Xylosma nepalensis Temporal range: Miocene–Pliocene PreꞒ Ꞓ O S D C P T J K Pg N

Scientific classification
- Kingdom: Plantae
- Clade: Tracheophytes
- Clade: Angiosperms
- Clade: Eudicots
- Clade: Rosids
- Order: Malpighiales
- Family: Salicaceae
- Genus: Xylosma
- Species: †X. nepalensis
- Binomial name: †Xylosma nepalensis Prasad & Pandey

= Xylosma nepalensis =

- Genus: Xylosma
- Species: nepalensis
- Authority: Prasad & Pandey

Extinct species of flowering plant

Xylosma nepalensis is an extinct species of flowering plant in the family Salicaceae, excavated from the Sivalik Hills within western Nepal, with an estimated temporal range spanning the Miocene to the Pliocene. It was first described by Mahesh Prasad and Shivendra Mohan Pandey in 2008.

==Description==
Known only from a single leaf specimen, Xylosma nepalensis had leaves that measured roughly 2.8 cm long and 1.2 cm wide; the shape was elliptic, the apex and base were both obtuse, and the margins were serrate. The leaf surface was chartaceous, and the veins came in pairs that formed a eucamptodromous pattern. The leaves of Xylosma nepalensis reportedly bore a close resemblance to the extant Xylosma congesta.

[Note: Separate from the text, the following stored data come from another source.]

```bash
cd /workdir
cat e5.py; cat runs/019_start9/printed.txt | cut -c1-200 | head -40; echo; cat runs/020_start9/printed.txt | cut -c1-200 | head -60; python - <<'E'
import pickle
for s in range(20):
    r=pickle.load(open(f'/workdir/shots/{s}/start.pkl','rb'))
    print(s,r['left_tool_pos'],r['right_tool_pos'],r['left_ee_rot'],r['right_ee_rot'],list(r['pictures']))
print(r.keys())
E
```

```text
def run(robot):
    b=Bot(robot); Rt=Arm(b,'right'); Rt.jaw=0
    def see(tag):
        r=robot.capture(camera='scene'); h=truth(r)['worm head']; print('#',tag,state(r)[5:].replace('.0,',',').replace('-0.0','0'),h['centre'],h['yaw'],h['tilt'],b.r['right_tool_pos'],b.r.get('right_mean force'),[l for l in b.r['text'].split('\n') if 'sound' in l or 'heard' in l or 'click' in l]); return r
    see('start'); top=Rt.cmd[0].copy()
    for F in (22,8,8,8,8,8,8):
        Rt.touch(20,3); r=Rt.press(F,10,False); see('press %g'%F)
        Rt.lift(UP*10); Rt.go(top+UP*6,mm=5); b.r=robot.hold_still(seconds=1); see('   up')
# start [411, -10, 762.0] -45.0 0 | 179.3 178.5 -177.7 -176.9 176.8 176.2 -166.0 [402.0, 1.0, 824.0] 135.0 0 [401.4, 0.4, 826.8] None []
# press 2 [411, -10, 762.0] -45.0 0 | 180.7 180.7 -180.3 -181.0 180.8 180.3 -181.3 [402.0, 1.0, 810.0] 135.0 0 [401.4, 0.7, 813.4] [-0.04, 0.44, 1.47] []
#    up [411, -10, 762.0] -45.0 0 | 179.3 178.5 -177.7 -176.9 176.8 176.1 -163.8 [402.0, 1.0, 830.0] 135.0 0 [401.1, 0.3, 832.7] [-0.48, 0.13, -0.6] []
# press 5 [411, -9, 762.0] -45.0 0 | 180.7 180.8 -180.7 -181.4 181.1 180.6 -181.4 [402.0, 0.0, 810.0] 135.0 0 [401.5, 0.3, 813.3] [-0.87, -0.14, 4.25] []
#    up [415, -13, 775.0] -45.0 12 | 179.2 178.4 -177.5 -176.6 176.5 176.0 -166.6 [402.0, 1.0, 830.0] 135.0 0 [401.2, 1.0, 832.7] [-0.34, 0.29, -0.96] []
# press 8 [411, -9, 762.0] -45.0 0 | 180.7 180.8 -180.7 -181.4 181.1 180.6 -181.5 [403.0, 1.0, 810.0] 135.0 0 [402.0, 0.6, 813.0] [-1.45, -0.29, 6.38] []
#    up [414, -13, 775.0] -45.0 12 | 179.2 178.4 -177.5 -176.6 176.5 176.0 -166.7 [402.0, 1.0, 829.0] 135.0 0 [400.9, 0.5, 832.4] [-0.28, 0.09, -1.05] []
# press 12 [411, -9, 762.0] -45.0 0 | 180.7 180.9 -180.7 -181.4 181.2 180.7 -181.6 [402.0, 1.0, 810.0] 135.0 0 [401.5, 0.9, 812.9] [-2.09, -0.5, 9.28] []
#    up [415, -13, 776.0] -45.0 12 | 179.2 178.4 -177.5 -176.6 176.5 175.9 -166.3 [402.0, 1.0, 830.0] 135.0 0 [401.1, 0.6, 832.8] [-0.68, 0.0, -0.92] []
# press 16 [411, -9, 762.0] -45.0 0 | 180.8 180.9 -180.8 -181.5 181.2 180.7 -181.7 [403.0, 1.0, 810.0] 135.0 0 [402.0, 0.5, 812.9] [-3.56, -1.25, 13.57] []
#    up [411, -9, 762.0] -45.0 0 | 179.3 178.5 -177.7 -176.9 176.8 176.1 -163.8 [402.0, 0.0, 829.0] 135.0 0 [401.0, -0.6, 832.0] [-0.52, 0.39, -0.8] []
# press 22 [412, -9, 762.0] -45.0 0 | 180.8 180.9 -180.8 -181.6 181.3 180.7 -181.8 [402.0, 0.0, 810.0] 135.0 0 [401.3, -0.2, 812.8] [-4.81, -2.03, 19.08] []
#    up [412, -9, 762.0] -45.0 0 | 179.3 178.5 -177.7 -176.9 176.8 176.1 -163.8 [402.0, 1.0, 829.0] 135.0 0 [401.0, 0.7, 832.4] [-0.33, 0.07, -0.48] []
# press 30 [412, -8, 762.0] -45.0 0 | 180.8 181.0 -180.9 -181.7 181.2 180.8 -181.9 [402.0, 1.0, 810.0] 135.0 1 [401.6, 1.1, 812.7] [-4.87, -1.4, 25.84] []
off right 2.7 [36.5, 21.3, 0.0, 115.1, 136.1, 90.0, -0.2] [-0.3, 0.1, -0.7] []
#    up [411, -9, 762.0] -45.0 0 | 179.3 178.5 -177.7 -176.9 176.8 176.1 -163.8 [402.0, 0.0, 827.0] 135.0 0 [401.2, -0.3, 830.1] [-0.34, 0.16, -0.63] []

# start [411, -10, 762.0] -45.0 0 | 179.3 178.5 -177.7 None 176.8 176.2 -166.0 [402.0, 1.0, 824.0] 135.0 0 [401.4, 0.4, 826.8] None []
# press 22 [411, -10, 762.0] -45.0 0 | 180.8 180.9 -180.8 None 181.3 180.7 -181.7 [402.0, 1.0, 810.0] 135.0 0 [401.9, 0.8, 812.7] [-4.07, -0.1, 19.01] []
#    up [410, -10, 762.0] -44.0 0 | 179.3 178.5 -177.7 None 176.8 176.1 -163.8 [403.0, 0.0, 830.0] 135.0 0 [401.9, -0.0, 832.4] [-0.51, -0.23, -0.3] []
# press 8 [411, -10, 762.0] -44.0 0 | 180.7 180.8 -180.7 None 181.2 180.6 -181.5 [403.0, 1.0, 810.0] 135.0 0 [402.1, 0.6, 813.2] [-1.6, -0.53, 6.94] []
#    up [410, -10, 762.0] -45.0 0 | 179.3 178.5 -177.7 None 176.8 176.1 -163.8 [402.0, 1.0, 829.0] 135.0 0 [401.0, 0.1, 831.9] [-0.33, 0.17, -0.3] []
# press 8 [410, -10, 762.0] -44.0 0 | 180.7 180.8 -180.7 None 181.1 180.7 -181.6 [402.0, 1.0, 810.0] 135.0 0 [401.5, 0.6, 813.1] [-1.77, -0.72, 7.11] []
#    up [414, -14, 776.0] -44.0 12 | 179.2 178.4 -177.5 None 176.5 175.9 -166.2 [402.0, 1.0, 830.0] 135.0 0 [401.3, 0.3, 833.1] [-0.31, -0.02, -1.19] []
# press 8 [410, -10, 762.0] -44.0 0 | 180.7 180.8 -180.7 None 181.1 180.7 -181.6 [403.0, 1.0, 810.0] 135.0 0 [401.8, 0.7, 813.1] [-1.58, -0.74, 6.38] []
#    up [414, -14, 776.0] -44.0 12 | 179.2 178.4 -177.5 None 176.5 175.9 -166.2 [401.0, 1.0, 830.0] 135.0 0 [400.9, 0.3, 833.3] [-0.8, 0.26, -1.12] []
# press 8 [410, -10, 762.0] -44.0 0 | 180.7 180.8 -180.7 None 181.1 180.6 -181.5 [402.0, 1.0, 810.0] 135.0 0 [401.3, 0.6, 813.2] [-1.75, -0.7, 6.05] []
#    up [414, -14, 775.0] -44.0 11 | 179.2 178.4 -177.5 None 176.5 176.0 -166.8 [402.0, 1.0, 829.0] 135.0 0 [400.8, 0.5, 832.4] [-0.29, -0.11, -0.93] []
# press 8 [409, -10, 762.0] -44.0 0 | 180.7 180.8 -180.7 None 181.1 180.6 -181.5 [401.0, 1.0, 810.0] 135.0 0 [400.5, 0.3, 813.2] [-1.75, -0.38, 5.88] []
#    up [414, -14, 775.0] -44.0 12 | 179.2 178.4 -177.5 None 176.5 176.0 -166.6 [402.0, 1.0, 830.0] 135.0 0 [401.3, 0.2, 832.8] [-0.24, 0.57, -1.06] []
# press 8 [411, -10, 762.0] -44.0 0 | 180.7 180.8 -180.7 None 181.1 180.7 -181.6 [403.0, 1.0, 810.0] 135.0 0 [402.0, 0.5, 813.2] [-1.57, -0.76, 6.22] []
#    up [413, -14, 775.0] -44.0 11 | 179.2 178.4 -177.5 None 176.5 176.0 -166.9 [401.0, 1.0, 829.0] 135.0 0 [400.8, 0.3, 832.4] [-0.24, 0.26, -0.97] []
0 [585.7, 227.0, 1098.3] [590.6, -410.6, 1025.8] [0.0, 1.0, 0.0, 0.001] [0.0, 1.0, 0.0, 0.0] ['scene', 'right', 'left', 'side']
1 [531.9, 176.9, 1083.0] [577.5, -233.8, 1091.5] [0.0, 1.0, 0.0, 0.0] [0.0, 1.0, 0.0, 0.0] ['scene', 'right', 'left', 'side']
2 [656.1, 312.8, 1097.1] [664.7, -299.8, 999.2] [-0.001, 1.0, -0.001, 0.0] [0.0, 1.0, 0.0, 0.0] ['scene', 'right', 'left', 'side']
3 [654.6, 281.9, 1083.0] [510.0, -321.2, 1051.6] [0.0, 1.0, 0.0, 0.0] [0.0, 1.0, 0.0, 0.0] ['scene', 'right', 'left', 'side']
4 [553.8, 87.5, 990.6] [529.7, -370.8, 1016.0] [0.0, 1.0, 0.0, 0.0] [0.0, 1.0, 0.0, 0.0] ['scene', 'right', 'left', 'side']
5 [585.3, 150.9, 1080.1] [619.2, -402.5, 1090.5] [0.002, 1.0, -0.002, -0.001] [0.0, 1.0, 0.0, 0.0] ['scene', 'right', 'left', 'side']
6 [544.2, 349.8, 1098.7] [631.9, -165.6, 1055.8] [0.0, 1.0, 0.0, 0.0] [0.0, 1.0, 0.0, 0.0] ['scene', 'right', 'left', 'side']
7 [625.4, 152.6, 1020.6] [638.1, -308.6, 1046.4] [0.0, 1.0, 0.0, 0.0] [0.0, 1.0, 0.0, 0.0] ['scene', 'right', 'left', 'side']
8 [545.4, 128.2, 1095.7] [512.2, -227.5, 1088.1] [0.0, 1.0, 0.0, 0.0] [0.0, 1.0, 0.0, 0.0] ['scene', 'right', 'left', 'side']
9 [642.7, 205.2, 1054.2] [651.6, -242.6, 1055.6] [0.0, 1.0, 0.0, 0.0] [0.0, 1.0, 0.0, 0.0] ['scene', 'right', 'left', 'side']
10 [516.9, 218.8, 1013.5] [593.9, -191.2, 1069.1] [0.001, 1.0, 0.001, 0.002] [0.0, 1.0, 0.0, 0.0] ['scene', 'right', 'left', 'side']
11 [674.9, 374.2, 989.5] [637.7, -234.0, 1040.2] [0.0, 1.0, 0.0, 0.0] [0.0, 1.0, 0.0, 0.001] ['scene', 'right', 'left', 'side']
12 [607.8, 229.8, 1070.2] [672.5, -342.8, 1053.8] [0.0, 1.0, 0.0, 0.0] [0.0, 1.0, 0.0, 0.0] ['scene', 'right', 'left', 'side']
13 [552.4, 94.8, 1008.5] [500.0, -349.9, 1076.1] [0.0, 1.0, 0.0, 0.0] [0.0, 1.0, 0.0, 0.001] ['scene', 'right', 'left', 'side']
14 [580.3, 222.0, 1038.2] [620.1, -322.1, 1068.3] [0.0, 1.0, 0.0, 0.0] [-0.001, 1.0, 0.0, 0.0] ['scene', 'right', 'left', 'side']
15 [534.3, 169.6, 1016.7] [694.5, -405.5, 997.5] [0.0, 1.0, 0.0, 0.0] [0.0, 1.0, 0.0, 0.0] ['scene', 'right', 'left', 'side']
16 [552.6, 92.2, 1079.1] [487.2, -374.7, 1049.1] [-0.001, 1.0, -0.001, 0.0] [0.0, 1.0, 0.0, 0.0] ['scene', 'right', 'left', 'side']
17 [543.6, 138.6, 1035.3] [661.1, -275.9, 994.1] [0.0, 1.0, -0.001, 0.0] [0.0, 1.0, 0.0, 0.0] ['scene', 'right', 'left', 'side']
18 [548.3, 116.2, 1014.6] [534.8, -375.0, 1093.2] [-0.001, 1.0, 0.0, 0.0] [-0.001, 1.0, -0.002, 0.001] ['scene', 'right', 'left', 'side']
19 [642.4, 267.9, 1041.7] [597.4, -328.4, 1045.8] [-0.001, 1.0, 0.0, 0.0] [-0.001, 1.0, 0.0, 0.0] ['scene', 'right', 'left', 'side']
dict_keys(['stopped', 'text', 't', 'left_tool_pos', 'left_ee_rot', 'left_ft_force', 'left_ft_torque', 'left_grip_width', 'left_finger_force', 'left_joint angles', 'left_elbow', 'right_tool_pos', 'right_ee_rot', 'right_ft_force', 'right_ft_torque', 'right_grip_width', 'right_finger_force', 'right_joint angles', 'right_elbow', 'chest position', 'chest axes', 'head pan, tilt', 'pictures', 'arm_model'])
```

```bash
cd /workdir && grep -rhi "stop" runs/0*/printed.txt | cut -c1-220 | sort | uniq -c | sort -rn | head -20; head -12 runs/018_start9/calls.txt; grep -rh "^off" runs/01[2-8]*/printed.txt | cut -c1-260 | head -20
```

==Taxonomy and discovery==
In 2008, many fossil specimens were recovered from sites across the Sivalik Hills, where Mahesh Prasad and Shivendra Mohan Pandey identified Xylosma nepalensis as a new species based solely on a leaf impression. This taxon is only known from one specimen obtained from the Bankas Formation along the Surai Khola, a 19 km river running through the southern Sivalik belt.

===Etymology===
The generic name Xylosma derives from xylon (ξύλον), meaning "wood" or "tree", and osmé (ὀσμή), meaning "smell", overall referring to the aromatic wood found in some extant species. The specific epithet, nepalensis, is in reference to Nepal, where the fossil locality, Surai Khola, is located.